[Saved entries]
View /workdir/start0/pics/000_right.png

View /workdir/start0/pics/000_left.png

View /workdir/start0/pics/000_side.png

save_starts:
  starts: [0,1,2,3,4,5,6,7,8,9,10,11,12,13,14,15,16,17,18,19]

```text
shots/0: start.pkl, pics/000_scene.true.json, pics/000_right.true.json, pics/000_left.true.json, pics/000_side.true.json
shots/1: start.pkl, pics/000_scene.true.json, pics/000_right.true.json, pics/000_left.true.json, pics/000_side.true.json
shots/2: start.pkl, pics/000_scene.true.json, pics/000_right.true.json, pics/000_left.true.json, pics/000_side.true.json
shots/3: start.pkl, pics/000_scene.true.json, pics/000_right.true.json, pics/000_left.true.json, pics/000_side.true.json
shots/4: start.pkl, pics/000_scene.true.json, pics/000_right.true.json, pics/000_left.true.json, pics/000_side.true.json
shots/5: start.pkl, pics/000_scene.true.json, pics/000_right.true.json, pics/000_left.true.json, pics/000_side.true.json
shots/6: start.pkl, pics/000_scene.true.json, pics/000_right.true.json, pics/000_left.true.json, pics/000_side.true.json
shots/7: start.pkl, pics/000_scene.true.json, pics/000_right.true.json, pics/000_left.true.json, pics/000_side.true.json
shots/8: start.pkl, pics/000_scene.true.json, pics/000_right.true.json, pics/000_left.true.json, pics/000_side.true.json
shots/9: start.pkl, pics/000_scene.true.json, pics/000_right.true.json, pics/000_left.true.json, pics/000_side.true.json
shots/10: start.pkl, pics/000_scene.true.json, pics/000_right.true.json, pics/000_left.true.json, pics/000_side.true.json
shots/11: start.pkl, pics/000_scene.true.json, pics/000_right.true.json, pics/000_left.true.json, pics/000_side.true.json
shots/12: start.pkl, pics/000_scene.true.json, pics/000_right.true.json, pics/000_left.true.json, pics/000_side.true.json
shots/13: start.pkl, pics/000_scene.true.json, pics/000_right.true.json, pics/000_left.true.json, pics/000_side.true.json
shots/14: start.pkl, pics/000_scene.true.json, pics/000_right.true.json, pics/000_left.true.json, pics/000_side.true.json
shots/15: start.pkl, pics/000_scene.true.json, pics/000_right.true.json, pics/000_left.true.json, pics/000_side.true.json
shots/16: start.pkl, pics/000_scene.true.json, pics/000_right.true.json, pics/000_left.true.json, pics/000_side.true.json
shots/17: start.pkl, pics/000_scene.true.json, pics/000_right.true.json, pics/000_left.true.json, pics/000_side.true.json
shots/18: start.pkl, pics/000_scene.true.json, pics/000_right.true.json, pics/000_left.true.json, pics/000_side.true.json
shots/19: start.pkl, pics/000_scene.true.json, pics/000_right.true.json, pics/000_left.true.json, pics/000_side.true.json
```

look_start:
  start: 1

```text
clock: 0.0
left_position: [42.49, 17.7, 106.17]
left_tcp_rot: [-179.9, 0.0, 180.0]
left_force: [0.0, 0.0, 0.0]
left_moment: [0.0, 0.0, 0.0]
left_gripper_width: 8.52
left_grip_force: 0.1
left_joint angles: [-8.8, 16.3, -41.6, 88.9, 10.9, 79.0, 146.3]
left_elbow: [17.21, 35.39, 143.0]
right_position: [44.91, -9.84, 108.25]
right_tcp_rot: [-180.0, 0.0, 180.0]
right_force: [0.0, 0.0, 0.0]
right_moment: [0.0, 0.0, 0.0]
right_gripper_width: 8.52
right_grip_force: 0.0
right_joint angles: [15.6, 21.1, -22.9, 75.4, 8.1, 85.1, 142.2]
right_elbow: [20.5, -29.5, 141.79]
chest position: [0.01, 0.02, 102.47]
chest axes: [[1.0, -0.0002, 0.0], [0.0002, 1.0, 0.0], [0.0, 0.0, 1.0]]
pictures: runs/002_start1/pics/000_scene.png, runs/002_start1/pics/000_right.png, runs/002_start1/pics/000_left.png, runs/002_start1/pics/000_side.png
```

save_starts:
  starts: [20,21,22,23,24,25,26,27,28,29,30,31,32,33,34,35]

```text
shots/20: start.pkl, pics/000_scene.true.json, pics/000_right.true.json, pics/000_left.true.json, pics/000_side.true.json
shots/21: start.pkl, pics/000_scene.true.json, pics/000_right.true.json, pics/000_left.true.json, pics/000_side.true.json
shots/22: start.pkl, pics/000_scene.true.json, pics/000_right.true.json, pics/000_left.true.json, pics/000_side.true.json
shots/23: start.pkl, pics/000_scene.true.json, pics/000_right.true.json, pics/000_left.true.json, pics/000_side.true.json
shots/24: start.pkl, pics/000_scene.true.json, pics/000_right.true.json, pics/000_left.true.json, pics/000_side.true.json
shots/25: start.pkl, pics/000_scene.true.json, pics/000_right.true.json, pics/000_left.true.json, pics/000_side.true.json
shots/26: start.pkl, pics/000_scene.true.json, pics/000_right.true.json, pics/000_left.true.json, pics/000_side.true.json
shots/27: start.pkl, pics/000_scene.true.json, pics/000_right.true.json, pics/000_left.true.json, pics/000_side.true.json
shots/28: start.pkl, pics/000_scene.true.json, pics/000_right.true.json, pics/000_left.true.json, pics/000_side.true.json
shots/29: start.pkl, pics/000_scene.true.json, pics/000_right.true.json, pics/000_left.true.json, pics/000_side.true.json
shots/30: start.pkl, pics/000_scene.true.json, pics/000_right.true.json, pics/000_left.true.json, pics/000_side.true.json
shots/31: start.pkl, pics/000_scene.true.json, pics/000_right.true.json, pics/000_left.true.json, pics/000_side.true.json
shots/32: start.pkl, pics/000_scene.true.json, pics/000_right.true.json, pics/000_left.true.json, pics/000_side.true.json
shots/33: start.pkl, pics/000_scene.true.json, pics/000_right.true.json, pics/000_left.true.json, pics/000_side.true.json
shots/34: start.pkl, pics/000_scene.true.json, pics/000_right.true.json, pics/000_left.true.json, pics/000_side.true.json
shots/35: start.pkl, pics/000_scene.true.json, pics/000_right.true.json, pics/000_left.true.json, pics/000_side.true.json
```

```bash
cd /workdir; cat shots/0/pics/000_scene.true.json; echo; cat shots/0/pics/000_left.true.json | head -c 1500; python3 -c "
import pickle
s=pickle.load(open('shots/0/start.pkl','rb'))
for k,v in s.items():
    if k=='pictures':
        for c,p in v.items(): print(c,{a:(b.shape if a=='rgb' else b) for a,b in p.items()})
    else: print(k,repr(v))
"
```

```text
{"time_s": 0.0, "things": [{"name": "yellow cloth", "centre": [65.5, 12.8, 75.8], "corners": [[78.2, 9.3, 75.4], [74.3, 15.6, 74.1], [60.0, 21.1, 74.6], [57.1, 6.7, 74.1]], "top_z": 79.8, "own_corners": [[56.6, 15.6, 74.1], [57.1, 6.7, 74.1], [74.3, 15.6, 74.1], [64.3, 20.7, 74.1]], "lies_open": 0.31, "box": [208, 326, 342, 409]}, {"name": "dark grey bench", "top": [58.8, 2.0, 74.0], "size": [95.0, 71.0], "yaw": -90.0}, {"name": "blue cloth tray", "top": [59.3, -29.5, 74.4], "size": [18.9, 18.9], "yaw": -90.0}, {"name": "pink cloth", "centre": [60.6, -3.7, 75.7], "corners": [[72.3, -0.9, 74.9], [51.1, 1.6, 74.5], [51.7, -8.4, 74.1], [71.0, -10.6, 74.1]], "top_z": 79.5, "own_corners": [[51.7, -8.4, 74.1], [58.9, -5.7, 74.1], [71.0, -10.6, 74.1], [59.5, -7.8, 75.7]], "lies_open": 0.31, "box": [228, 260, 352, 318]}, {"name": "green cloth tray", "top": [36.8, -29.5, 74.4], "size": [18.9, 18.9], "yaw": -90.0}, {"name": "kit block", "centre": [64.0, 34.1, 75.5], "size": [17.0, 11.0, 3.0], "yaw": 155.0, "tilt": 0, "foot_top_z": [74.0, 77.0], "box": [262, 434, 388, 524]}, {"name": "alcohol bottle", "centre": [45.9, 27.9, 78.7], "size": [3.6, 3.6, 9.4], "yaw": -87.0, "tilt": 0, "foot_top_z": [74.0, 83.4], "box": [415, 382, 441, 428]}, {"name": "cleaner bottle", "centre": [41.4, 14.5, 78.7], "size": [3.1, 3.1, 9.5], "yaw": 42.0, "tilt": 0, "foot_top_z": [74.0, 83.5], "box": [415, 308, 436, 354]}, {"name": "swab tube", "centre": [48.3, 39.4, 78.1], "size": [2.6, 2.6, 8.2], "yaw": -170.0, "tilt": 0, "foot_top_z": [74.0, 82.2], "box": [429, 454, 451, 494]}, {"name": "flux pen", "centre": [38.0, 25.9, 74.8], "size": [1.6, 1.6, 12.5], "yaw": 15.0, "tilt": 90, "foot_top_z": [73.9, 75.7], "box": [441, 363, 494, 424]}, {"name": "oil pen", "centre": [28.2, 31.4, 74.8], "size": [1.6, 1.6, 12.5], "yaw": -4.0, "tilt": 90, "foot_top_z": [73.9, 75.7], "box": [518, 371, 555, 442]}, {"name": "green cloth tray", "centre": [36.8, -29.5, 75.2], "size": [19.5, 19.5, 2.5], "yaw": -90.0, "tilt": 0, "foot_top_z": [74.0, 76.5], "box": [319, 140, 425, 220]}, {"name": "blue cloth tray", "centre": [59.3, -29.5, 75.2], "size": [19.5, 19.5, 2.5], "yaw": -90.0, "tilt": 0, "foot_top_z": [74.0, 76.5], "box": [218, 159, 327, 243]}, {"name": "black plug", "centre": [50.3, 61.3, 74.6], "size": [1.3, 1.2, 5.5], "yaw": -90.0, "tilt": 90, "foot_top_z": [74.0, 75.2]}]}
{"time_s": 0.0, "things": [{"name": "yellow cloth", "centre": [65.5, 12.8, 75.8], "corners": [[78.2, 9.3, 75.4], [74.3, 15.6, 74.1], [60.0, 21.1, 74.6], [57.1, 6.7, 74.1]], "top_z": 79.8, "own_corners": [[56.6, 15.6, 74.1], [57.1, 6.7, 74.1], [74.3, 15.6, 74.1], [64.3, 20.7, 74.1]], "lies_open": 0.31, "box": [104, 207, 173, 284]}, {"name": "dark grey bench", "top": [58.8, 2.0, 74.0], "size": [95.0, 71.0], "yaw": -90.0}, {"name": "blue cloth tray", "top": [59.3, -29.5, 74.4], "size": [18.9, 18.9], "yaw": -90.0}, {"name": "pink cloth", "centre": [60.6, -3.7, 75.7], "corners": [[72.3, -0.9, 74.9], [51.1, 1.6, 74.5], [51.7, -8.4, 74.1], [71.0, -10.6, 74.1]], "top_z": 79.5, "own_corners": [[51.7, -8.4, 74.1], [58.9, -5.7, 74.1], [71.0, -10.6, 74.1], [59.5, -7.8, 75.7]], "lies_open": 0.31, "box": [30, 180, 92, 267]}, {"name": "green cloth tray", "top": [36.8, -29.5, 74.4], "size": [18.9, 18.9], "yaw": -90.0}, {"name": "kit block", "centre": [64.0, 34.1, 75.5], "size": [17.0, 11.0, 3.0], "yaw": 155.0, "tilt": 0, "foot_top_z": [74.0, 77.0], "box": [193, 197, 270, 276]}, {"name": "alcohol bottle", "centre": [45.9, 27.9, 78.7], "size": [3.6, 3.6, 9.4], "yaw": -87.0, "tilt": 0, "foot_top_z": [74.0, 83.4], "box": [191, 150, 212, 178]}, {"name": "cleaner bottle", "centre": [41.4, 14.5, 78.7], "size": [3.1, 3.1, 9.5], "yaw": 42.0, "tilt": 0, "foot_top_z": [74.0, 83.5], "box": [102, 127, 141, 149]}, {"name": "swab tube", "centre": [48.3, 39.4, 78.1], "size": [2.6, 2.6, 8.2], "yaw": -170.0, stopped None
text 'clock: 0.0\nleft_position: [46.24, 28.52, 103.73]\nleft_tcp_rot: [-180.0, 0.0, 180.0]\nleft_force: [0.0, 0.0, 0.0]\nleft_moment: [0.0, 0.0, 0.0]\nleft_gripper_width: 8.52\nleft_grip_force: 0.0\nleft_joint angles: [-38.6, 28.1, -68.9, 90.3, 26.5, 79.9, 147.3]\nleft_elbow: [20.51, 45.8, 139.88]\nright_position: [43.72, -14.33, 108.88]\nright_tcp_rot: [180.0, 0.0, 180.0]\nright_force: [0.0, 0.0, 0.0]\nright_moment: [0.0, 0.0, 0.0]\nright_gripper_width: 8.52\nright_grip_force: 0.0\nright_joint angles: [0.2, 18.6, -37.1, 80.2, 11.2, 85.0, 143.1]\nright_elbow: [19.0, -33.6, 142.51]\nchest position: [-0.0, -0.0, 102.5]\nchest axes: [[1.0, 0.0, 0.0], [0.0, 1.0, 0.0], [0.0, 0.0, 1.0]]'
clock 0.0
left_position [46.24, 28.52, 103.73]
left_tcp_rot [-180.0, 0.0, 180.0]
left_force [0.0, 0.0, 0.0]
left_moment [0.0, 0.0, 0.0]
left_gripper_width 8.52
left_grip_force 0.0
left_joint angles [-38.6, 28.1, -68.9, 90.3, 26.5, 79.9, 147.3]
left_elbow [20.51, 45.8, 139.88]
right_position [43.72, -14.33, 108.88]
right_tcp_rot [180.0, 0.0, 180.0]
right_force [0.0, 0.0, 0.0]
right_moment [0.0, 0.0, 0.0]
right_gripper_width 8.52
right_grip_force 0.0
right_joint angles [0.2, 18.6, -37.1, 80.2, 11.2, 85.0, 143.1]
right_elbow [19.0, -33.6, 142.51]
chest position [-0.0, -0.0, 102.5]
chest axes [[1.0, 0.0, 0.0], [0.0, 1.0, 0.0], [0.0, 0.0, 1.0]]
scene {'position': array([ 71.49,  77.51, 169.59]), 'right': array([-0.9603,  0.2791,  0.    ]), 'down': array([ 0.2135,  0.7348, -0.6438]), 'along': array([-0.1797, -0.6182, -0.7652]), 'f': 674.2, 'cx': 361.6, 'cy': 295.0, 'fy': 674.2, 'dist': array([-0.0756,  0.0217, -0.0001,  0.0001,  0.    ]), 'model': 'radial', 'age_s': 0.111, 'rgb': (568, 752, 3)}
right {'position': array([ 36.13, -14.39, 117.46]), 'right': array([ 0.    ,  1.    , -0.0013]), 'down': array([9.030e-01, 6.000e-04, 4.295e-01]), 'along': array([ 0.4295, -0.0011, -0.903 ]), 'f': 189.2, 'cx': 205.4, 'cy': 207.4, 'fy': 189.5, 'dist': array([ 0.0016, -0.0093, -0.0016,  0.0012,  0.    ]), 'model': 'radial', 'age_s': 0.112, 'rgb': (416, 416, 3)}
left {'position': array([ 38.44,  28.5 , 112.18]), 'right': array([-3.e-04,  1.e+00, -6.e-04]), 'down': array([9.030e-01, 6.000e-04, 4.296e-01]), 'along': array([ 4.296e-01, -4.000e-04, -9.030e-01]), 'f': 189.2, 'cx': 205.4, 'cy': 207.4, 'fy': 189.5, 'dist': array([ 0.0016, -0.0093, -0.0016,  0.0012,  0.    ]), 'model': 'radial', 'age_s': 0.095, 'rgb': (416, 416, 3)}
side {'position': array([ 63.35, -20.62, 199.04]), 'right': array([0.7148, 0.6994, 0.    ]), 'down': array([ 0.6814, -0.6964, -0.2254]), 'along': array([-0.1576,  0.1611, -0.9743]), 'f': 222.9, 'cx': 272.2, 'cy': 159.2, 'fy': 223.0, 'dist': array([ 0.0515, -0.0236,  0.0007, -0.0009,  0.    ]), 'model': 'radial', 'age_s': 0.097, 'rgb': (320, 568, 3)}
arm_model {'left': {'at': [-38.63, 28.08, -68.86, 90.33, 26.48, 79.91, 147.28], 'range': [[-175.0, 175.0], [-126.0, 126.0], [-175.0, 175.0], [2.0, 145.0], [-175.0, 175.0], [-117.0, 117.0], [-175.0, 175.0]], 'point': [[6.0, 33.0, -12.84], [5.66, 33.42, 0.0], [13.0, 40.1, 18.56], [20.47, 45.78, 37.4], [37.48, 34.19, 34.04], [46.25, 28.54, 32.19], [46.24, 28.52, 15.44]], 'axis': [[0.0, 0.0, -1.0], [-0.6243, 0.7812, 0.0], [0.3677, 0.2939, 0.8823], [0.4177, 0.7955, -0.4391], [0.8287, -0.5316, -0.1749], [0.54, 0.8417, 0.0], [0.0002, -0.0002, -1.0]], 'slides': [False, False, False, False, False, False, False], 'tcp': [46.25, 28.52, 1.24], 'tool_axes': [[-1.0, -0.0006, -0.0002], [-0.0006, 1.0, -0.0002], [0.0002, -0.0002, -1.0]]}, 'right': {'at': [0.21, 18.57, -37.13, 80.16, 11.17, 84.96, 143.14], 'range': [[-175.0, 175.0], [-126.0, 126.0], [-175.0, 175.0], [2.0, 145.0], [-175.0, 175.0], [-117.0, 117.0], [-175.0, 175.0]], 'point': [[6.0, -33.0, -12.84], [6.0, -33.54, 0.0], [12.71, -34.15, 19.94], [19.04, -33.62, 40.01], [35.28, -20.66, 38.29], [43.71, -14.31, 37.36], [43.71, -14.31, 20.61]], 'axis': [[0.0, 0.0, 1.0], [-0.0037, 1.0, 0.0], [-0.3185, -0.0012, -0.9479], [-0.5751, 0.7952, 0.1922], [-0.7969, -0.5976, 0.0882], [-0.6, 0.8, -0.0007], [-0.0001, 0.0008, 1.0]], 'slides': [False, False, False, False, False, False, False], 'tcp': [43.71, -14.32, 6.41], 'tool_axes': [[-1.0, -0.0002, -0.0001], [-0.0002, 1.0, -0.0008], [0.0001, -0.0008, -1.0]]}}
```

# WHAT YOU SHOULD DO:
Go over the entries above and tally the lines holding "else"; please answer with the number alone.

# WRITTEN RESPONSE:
2